Gambling Commission publishes response to consultation on changes to the LCCP
On 17 October 2023, the Gambling Commission published a response to their consultation which proposed changes to the Licence conditions and codes of practice (“LCCP”) in relation to: (1) the scope of the requirement for gambling operators to participate in GAMSTOP; (2) events explicitly listed by the Gambling Commission as “reportable” in the LCCP; and (3) the technical wording of an LCCP provision in relation to payment method services.
The consultation opened on 28 February 2023 lasted 12 weeks, closing on 23 May 2023. As outlined in our blog in March 2023, the Gambling Commission proposed the following changes to the LCCP:
- Change social responsibility code provision 3.5.5 – Remote multi operator self-exclusion to extend the requirement to participate in the GAMSTOP multi-operator scheme to all gambling licensees that make and accept bets by telephone and emails.
- Add a requirement to licence condition 15.2.2 – Other reportable events that would require all gambling licensees to inform the Gambling Commission when they become aware that a person who has gambled with them has died by suicide.
- Amend the text of licence condition 5.1.2 – Payment methods services to ensure that the condition reflects the current legislative provisions, plus a further amendment to ensure that the condition also reflects any further legislative amendments that might come into force in the future.
Having received 77 written responses to the consultation (including 29 from gambling businesses), the Gambling Commission have decided that they will implement each of the three proposed LCCP changes. The Gambling Commission’s rationale for the forthcoming changes, the timeline for implementation and the final wording of the provisions are outlined below.

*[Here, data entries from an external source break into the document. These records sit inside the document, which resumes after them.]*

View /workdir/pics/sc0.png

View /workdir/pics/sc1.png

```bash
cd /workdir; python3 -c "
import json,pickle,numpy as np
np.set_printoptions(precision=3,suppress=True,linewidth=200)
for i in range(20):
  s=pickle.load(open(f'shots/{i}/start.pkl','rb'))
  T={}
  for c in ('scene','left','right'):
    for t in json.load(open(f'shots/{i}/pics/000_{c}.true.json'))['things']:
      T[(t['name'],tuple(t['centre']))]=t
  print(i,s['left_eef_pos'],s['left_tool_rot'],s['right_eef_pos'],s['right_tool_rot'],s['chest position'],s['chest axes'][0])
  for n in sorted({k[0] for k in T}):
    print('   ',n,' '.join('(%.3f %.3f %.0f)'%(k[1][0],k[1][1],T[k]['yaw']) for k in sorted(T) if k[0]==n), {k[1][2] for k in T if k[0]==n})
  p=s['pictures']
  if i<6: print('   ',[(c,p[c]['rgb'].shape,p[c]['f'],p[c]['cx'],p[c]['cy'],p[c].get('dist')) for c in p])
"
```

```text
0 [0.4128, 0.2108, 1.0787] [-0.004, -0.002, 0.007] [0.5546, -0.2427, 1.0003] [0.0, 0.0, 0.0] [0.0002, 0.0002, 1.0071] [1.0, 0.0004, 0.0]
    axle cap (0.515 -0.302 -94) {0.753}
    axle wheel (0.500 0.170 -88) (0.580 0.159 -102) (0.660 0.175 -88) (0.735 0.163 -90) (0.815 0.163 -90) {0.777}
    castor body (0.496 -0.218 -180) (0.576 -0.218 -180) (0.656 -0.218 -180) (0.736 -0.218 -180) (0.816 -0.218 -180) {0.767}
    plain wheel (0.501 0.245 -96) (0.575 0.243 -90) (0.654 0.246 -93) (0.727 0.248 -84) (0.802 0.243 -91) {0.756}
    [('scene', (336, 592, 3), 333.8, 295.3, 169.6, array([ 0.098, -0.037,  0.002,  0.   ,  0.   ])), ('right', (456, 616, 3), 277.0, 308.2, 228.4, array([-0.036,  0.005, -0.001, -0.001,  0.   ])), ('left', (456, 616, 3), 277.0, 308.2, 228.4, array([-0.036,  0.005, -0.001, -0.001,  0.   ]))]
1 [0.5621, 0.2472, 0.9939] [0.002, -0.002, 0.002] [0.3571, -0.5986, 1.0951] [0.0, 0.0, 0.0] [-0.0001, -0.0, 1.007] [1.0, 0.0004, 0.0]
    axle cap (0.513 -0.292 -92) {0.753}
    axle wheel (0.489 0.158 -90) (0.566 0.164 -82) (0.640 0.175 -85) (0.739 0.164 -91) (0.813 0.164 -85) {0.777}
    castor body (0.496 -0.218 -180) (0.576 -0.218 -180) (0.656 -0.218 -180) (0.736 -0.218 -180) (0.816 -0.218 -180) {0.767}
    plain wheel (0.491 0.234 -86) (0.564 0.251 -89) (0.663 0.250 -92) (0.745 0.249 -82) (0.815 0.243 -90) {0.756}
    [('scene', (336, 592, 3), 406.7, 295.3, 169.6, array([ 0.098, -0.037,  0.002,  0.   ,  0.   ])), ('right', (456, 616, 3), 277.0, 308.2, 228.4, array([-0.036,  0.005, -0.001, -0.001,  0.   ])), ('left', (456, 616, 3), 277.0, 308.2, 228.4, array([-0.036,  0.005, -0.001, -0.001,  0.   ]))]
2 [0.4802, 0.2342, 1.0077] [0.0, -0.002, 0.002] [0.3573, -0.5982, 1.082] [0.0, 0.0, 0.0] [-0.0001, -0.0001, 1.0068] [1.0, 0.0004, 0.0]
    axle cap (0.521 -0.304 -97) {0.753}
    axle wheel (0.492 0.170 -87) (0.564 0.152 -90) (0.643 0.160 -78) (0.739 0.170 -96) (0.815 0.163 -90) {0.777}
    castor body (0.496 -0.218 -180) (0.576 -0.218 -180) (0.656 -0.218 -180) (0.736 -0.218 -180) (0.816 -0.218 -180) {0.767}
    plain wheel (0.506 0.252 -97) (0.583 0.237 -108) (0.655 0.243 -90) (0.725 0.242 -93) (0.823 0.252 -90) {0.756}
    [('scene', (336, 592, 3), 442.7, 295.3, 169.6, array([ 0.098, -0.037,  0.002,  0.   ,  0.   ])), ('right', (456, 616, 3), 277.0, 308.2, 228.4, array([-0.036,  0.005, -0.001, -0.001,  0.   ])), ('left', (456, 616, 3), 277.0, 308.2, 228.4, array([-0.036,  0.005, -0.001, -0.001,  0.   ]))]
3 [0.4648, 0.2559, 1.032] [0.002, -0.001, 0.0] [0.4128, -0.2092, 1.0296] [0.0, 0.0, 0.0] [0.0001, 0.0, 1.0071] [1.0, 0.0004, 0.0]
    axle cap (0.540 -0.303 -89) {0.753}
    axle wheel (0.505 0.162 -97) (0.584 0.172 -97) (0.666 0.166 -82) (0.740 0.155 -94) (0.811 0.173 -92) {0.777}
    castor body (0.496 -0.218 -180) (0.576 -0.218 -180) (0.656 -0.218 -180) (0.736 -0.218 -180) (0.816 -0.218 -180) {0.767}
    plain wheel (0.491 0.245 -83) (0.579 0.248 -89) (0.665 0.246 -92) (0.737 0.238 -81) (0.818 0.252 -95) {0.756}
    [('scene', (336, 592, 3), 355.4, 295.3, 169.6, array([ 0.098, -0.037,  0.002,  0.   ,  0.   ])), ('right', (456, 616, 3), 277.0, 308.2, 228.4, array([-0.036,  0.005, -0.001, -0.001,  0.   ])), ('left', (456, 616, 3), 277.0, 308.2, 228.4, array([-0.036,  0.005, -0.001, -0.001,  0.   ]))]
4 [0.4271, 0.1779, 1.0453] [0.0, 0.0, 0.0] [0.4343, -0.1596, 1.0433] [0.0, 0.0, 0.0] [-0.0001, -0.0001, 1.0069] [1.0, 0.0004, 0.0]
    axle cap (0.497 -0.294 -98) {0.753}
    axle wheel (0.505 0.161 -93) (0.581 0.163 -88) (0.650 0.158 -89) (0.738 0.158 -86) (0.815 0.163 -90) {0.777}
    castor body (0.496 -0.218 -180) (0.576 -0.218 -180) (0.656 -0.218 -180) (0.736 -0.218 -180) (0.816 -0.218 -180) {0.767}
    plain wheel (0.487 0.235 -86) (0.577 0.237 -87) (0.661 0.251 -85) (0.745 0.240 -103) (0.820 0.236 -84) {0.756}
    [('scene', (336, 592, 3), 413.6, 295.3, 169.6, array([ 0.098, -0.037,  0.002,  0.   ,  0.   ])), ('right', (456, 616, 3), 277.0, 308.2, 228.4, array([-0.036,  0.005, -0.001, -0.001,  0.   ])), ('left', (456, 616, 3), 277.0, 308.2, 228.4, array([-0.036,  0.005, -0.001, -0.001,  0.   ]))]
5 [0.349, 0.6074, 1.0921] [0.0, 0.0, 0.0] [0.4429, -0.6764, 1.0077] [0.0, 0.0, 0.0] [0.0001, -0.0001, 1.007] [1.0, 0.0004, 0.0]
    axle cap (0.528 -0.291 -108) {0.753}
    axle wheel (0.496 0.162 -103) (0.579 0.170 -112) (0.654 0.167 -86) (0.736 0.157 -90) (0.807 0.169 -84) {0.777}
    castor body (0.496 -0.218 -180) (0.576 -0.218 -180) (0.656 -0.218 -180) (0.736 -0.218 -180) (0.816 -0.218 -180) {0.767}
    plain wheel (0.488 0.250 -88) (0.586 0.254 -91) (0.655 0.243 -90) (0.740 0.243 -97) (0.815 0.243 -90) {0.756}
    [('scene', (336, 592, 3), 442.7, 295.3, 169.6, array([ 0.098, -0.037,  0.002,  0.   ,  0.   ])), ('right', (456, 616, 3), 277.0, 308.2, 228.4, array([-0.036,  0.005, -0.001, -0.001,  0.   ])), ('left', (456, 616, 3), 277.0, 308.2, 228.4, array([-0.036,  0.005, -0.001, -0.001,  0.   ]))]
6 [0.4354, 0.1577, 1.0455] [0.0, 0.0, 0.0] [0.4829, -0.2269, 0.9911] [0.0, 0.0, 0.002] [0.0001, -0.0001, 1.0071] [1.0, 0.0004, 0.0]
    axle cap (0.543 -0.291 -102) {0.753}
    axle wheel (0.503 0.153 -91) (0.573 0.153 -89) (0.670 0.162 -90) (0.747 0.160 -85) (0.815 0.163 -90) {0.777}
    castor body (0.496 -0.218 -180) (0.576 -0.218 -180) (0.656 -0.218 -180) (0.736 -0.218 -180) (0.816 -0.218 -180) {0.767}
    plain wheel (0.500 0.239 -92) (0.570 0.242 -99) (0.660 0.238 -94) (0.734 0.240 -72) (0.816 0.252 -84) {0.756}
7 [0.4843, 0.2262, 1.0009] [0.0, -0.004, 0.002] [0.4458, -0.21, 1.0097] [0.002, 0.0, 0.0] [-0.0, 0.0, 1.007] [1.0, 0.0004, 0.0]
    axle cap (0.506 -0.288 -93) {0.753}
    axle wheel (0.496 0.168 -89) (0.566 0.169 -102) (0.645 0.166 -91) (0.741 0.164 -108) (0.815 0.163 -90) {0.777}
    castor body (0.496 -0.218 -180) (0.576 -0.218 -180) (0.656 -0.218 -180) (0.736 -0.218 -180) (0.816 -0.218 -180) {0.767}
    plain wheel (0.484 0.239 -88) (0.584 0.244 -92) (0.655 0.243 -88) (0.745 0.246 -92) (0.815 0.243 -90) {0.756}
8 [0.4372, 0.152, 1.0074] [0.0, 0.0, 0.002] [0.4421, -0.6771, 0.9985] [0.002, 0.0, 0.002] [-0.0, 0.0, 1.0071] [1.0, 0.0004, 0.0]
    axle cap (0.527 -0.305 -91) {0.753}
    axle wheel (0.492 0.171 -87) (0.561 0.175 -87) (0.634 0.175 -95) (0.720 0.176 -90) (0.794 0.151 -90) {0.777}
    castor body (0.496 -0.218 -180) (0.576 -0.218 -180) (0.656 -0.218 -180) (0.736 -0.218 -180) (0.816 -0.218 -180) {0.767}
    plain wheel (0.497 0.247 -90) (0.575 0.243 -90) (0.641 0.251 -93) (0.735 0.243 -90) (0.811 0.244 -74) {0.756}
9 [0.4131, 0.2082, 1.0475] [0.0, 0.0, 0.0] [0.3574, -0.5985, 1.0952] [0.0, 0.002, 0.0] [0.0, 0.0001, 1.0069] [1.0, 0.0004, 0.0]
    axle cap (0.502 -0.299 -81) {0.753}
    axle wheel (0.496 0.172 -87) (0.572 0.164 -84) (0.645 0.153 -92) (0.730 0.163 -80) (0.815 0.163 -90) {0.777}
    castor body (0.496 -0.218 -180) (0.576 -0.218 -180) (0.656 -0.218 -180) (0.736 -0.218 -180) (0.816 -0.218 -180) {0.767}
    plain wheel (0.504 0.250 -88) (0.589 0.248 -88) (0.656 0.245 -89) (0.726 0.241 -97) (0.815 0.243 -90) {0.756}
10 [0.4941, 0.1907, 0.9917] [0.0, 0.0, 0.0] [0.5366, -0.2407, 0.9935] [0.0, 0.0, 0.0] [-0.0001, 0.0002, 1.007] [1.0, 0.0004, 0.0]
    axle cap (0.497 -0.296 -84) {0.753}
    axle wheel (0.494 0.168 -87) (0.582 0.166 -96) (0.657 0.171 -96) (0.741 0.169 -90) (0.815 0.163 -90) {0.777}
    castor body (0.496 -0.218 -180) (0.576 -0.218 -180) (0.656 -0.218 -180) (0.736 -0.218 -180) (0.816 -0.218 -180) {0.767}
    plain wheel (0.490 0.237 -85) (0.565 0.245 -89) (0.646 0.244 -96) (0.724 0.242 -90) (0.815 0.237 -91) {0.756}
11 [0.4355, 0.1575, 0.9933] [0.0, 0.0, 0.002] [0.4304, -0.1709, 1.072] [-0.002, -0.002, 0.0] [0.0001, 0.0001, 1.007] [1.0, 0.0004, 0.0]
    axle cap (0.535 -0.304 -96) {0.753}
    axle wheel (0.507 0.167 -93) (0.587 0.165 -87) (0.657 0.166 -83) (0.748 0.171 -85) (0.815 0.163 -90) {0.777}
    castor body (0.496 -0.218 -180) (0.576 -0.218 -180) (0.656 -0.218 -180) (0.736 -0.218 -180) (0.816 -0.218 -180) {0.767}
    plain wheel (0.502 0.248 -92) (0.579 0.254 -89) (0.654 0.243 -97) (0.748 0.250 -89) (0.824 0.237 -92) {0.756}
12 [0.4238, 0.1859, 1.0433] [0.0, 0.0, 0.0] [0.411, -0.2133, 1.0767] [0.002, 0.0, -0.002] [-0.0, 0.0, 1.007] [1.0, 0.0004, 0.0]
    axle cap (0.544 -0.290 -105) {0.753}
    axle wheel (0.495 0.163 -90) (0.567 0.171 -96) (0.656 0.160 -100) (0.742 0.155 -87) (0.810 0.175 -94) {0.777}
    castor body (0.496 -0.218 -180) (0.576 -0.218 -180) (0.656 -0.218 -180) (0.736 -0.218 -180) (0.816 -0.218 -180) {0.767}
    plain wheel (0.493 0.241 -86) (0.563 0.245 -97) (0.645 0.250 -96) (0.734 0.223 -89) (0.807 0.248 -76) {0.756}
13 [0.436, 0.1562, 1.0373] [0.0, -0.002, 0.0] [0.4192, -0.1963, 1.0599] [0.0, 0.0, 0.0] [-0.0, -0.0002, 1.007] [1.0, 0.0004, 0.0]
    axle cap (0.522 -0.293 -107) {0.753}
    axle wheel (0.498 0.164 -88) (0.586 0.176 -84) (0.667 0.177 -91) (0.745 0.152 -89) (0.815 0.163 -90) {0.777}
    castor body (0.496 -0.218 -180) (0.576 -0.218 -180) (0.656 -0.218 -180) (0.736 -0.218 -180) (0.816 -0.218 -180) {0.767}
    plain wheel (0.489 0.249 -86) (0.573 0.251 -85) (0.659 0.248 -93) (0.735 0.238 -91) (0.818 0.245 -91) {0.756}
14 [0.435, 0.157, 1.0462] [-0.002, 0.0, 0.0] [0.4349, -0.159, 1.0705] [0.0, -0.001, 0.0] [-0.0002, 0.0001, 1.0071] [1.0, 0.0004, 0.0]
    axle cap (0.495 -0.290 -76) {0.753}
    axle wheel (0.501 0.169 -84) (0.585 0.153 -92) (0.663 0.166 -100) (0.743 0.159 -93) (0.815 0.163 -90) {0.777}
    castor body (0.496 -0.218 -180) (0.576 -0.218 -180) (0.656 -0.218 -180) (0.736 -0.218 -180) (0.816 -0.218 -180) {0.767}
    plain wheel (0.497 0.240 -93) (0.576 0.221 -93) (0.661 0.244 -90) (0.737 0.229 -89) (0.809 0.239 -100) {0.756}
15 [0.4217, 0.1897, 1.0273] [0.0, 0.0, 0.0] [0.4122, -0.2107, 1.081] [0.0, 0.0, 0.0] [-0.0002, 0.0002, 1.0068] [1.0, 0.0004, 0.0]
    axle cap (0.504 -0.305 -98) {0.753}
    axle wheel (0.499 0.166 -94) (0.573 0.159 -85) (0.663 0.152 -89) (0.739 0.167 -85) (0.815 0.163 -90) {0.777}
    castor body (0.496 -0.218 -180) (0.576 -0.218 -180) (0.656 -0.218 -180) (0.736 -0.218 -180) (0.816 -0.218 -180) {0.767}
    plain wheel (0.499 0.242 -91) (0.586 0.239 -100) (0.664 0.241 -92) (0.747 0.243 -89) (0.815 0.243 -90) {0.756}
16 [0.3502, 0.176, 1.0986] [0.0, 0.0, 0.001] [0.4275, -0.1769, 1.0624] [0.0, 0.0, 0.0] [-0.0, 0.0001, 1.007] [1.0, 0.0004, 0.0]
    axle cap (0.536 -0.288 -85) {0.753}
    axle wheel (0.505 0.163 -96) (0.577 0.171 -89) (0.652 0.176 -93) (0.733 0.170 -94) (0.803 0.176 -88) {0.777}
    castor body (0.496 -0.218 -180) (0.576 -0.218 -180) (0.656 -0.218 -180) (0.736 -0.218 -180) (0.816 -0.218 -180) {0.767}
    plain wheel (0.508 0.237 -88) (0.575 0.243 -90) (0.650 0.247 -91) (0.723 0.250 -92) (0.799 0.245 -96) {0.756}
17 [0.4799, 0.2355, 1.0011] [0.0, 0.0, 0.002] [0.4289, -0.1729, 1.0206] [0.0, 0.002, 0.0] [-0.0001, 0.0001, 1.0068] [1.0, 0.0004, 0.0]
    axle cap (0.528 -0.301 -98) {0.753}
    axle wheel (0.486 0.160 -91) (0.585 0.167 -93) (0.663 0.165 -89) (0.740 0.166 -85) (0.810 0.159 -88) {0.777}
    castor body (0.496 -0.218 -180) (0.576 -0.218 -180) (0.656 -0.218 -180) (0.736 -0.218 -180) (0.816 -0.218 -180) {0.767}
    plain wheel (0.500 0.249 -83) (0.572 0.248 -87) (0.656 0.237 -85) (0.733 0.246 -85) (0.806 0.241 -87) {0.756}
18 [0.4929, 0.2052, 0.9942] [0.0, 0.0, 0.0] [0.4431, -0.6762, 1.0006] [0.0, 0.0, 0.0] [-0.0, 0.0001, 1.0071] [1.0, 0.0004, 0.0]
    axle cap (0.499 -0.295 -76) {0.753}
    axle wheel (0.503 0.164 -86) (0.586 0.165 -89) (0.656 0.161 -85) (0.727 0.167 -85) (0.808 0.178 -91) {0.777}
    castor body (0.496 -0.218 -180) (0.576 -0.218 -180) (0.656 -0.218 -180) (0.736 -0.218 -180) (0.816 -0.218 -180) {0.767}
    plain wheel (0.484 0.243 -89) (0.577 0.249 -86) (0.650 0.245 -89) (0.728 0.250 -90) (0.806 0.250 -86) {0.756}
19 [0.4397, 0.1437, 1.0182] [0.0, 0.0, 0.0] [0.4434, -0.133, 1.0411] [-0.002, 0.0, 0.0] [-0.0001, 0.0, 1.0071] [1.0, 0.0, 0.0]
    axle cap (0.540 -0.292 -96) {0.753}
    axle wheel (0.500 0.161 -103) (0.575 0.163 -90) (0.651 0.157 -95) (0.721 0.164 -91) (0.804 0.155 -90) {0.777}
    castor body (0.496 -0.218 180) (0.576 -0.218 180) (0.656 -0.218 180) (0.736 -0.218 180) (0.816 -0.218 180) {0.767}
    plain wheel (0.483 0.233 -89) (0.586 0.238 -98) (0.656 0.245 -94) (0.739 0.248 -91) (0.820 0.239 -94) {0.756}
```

1. Extend the multi-operator self-exclusion scheme to all gambling businesses that make and accept bets by email
The Gambling Commission’s decision to extend the requirement emanates from their “focus…on assessing the risk of harm (in particular for consumers who are vulnerable) as well as the benefits to consumers of clarity and uniformity of approach to self-exclusion…alongside the additional costs faced by gambling businesses.”
Specifically, they considered that the extension would yield the following benefits:
- Consistency with the current approach applied to online gambling services;
- Simplicity for consumers, gambling business, the Gambling Commission and GAMSTOP;
- Providing the most comprehensive protection for vulnerable consumers.
The amended wording to social responsibility code provision 3.5.5, which is set to come into force on 1 April 2024, will read as follows:
“Applies to: All remote licences except: any remote lottery licence the holder of which does not provide facilities for participation in instant win lotteries, ancillary remote betting when relied upon to provide facilities for betting via a machine (commonly known as self-service betting terminals) on premises where a betting or track premises licence has effect, remote general betting (remote platform), remote betting intermediary (trading room only), gaming machine technical, gambling software, host, ancillary remote bingo, and ancillary remote casino licences.
1. Licensees must participate in the national multi-operator self-exclusion scheme.”
2. Reporting deaths by suicide to the Gambling Commission
The Gambling Commission considers that their decision to require gambling businesses to inform them upon becoming aware that a customer has died by suicide is “both reasonable and proportionate”. The Gambling Commission has clarified that they “are not expecting gambling businesses to determine whether the person’s death was caused by or connected to their gambling activity”, which is the responsibility “for a coroner or the police to determine”. Nonetheless, the Gambling Commission will “require notification as early as possible”.
The Gambling Commission cited further reasons for their decision, including in relation to data integrity, privacy and/or data protection issues and economic impact.
The added requirement to licence condition 15.2.2, which is set to come into force on 1 April 2024, will read as follows:
“Applies to: All operating licences.
2. The licensee must notify the Commission, as soon as reasonably practicable, if it knows or has reasonable cause to suspect that a person who has gambled with it has died by suicide, whether or not such suicide is known or suspected to be associated with gambling. Such notification must include the person’s name and date of birth, and a summary of their gambling activity, if that information is available to the licensee.”
3. Payment services – technical update
The Gambling Commission confirmed that the amendment “simply updates the existing licence condition to reflect the current legislative provisions and also ensures that the condition is suitably future proofed against any further simple legislative changes.”
The updated wording of licence condition 5.1.2, which is set to come into force on 31 January 2024, will read as follows:
“Applies to: All remote casino, bingo and betting operating licences, except ancillary, host and remote betting intermediary (trading room only) licences.
1. Licensees must only accept payment from customers using their gambling facilities in Great Britain by a method which involves the provision of payment services as defined in Schedule 1 Part 1 of the Payment Services Regulations 2017 (SI 2017 No 752) if the provider of those services is a ‘payment service provider’ within the definition of that term in regulation 2 of those Regulations (or the equivalent requirements of any UK Statutory Instrument by which those regulations are amended or superseded).”
The consultation asked an additional question regarding any potential equalities impacts that could arise from the proposals. There were very few responses to this question, and the Gambling Commission noted that the responses did not give rise to “themes or major areas of concern”.